What I derive from the first is merely the culmination of the advice of Calvin Coolidge: nothing substitutes for perseverance. What I derive from the second is, not all education occurs in a book or in a classroom.

I know people, perhaps in the thousands, who are wonderful, energetic, honorable people, who have never spent a split second inside a college or university. They do not devalue education, but it was not their calling. They have lives that are satisfying, they pay their bills, they pay their taxes, they contribute to the Social Contract, and they obey the law and they probably do not commit violence upon each other. And though they might not read the New York Times as often as do I, they know what’s up. They run or own or work in the businesses that support my habits, and I am glad to give them my money from time to time. Two of the smartest people I know, my brothers Fred and Bob, far outshine me in the just plain smart department, and have not wasted their lives in academia.

I know other people, and usually avoid them, who have a disdain for higher education, who brag about not being educated. I wish to gently remind all and sundry, that life, in the end, is balanced, and that which you do not anticipate might just kill you.

I wonder at the state of our schools today. I have heard more times than I wish to count, the pledge of teachers and administrators to teach kids how to become problem solvers. I need to confess to you that I think our kids today, the current generation of school-age kids, probably have already acquired problem-solving skills at a street level, at least, and certainly have greater problem solving skills than we give them credit.

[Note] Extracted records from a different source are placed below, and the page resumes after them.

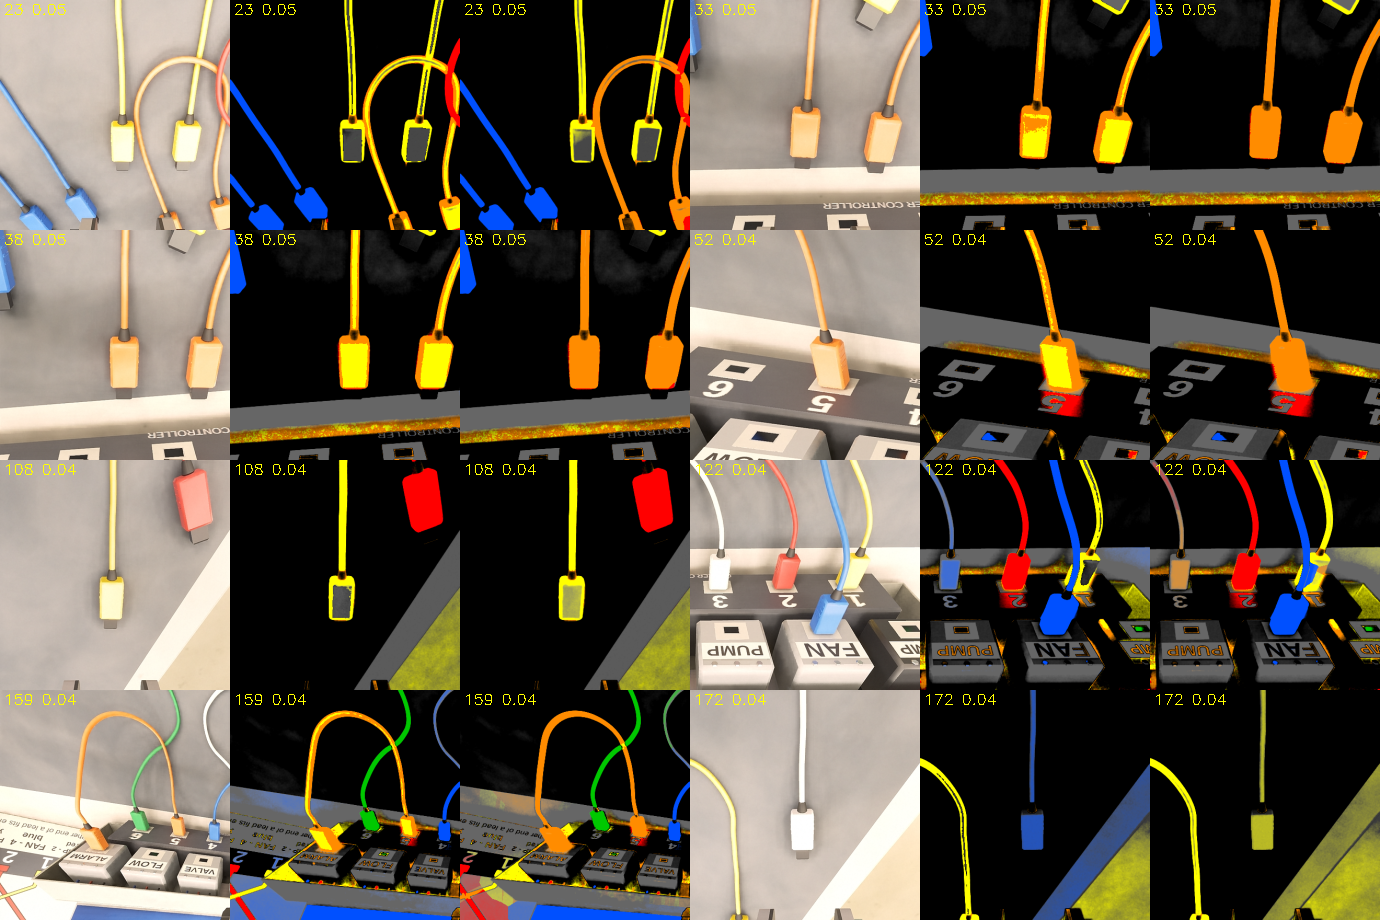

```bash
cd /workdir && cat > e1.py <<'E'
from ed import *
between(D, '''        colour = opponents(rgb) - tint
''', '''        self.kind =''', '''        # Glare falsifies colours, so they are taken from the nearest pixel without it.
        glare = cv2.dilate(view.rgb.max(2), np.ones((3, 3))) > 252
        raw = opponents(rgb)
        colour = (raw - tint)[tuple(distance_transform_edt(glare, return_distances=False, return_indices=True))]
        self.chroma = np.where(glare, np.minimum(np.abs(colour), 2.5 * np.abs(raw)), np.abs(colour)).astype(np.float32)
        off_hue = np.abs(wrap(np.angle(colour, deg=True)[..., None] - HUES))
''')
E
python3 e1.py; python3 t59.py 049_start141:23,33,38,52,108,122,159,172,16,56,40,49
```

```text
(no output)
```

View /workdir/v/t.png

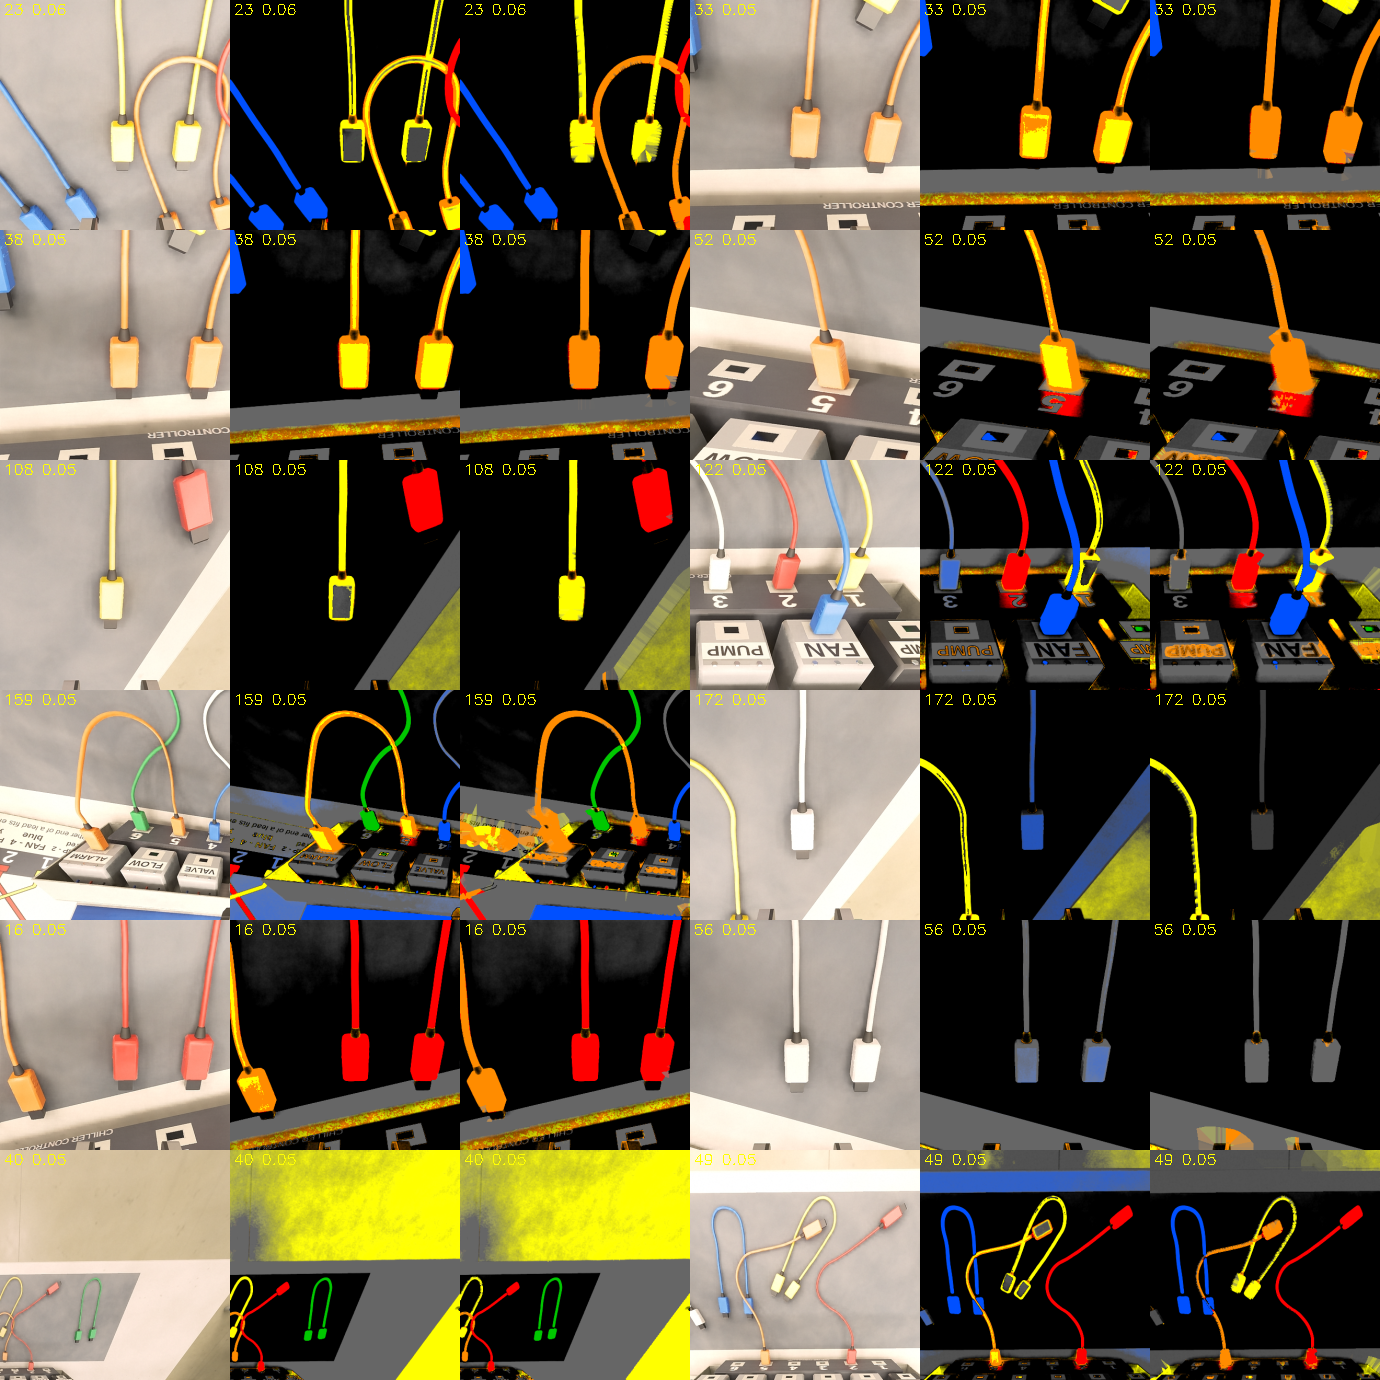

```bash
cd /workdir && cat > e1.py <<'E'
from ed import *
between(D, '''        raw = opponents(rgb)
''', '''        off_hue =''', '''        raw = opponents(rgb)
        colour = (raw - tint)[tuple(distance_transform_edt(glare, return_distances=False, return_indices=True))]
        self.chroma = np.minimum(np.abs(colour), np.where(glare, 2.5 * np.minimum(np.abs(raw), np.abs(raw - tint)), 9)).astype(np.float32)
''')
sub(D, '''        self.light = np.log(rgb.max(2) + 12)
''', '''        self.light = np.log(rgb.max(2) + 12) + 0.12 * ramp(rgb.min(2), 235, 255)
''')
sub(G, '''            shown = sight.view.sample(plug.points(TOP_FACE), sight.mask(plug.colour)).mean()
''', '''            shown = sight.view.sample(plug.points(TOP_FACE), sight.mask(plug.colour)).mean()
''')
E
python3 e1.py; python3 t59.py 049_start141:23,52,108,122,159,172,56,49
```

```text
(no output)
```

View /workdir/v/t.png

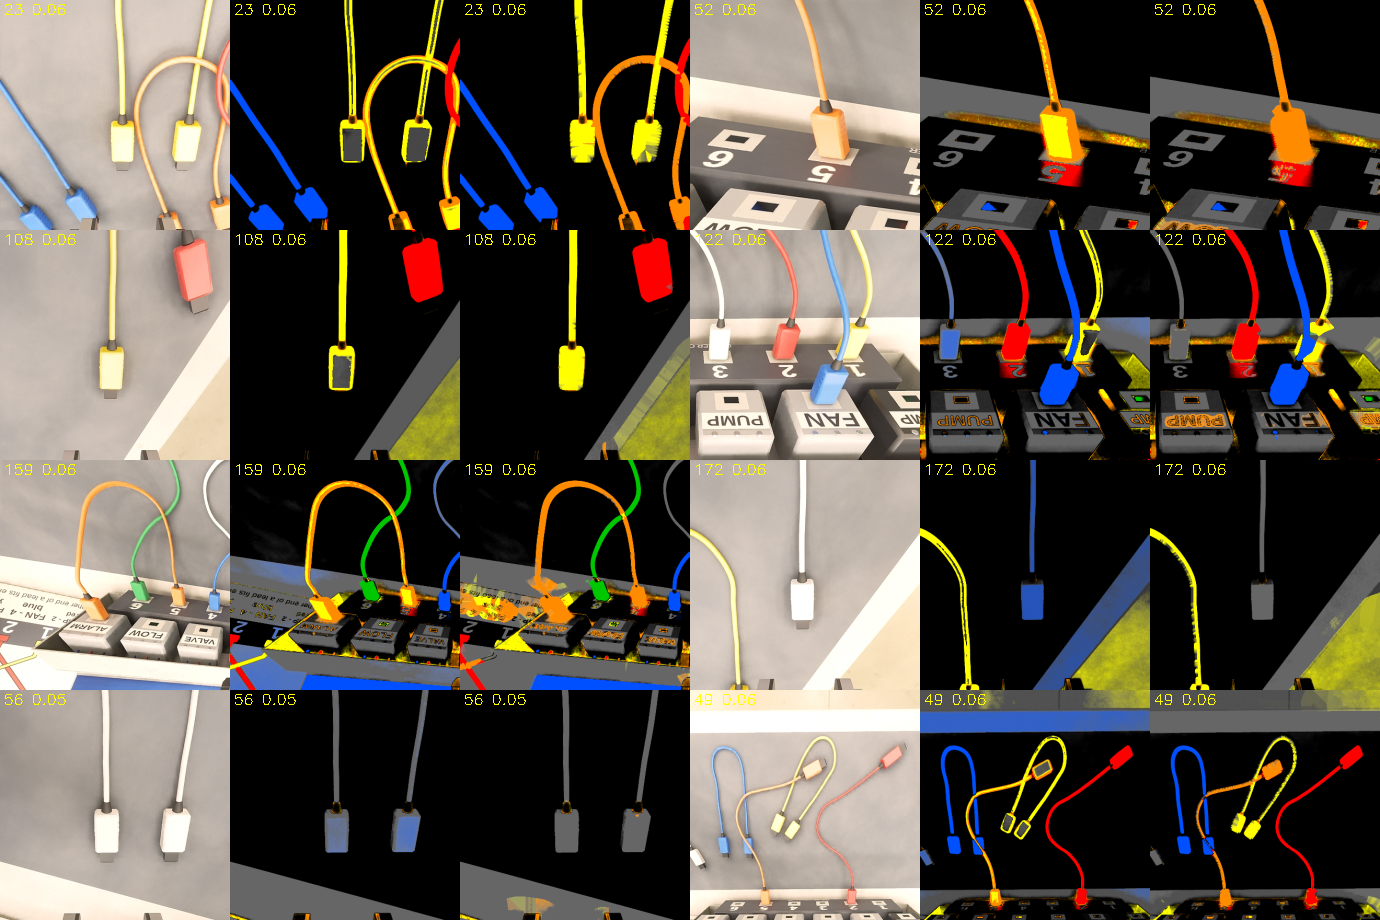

What we do need to teach them, and quickly, is problem recognition skills. Many times, humans do not recognize when they are in the middle of the swamp and are surrounded by alligators, and cannot figure out how they got there in the first place. Like the mess on Wall Street at the end of 2008: this is a serious problem, and we need to figure out fast how we got ourselves there.

We also need to teach problem anticipation skills. In another venue, we can call this marketing, but it is the simple act of looking down the road and asking “I wonder what would happen if, (fill in the blank here)”. We rarely look ahead and wonder what if a certain thing occurs and then what. That is problem anticipation, and it is one of the three smartest things you can teach yourself. Sarah Palin’s pregnant daughter probably could have used that skill. It covers many aspects of life, not just mathematics. I have used it in business and I have used it in interpersonal relationships. I have used it in raising seven of the greatest people I know: my kids. It is always a good question to ask yourself before ordering another drink.

It turns out, the patch of mud and gunk up to my shins taught me at least as much as the University of Texas in El Paso, with due respect and admiration to my dissertation faculty. It taught me balance, it taught me goal-setting, it taught me how to value things appropriately, and it taught me appreciation for the things handed to me in life. And it taught me the cost of rice.